- Hangul: 파파
- RR: Papa
- MR: P'ap'a
- Genre: Romance Drama Family
- Written by: Oh Soo-yeon
- Directed by: Jeon Ki-sang
- Starring: Bae Yong-joon Lee Young-ae
- Opening theme: "Papa" by Park Jung-chul
- Ending theme: "Papa, Come Vorrei"
- Country of origin: South Korea
- Original language: Korean
- No. of seasons: 1
- No. of episodes: 18

Production
- Producer: Jun Ki-sang
- Production location: South Korea
- Running time: 50 minutes

Original release
- Network: Korean Broadcasting System
- Release: January 3 – February 29, 1996

Related
- Salut D'Amour (TV series)

= Papa (TV series) =

1996 South Korean television series

Papa is a 1996 South Korean television series that aired on KBS2 from January 3 to February 29, 1996 with a total of 18 episodes.

==Synopsis==
===Prologue===
The prologue of the story is not shown in the first episode, but is revealed through flashbacks in various parts of the drama series, notably when a character is thinking about his past experiences.

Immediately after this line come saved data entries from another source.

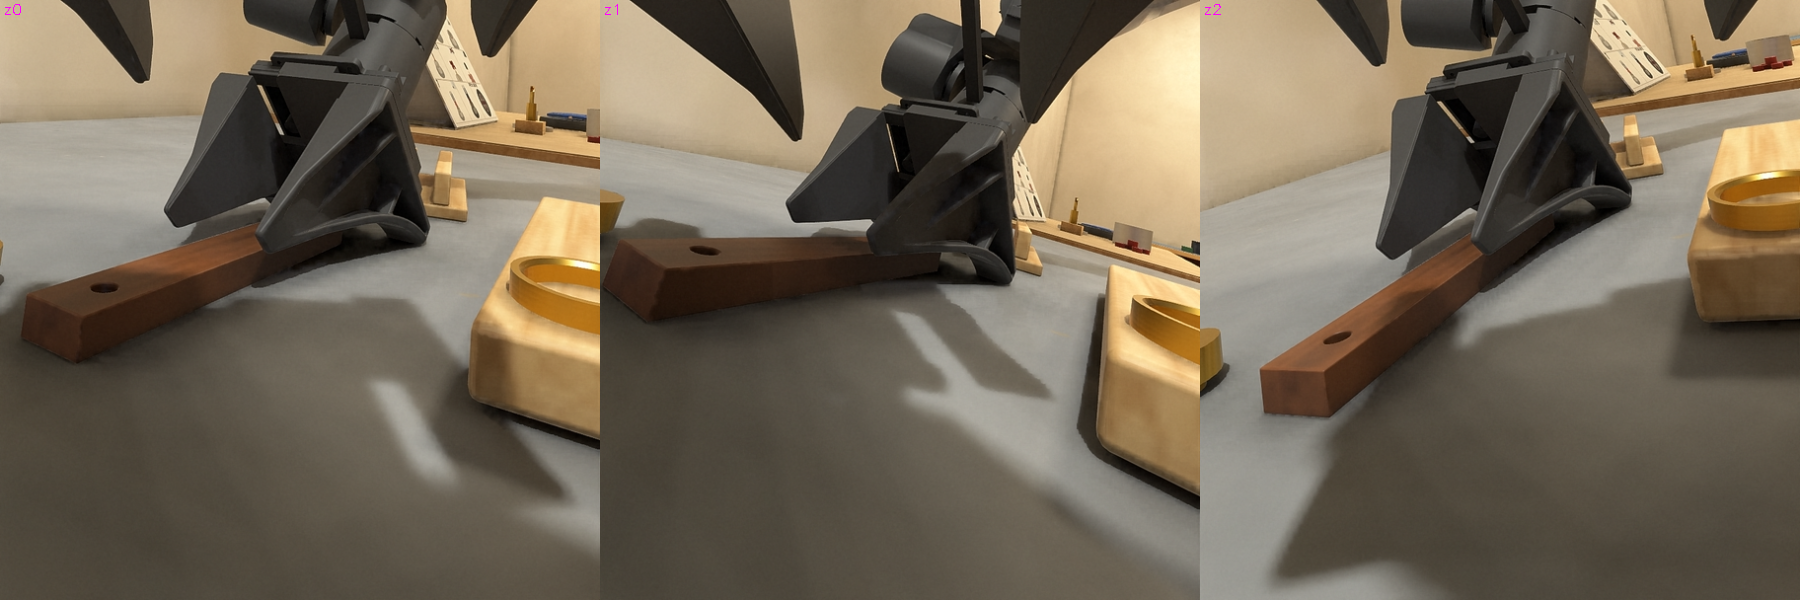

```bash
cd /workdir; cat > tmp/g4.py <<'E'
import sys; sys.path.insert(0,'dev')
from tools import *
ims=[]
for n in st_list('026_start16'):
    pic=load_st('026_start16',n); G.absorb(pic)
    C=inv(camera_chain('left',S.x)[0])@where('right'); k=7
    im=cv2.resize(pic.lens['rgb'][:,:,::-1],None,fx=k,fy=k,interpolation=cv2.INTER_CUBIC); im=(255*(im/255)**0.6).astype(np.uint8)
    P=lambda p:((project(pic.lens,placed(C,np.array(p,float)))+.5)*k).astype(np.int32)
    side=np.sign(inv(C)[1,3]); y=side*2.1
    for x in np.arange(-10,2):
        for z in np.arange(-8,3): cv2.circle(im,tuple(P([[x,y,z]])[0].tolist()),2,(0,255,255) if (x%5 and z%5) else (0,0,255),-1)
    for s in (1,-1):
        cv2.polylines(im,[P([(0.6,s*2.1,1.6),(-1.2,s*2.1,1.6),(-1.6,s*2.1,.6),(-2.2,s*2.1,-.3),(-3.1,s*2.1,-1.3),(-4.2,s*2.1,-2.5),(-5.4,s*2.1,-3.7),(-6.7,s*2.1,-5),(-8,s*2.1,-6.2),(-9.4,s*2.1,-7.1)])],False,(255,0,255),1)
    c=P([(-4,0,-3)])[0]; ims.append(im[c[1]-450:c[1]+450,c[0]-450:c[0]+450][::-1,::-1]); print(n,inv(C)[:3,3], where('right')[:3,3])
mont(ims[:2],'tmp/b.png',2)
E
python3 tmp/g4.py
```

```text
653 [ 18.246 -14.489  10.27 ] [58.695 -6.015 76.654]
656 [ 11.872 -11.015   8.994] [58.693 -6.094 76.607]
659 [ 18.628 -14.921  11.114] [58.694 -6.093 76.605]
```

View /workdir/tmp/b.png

Choi Hyun-joon was a university student who met Han Se-yung and fell in love, during his years in a university. Se-yung became pregnant with Se-Byeol prior to their marriage. Their friend, Hye-min, was secretly in love with Choi and frequently met with Choi to assist his writing. Se-yung often saw the couple in intimate conversations sharing laughter etc., right until Hye-min decided to go to America to further her studies, due in part to relation problems which developed between Choi and Han. Han later decided to file a divorce with Choi shortly after.

===Episodes 1-8===
Hyun-joon, a university professor and a best-selling novelist, who is the father of a six-year-old daughter, lived with his two roommates who are his friend and ex-brother-in-law, Han In-pyo. Han In-pyo is a loafer who frequently hangs out with his girlfriends and squanders away his time at home on music, movies, and calling girlfriends. He came to live in Choi's house immediately after his water supply was cut off while washing his face. In-pyo's water supply and electricity were cut off for he had owed the electrical supply board a large sum of unpaid fees.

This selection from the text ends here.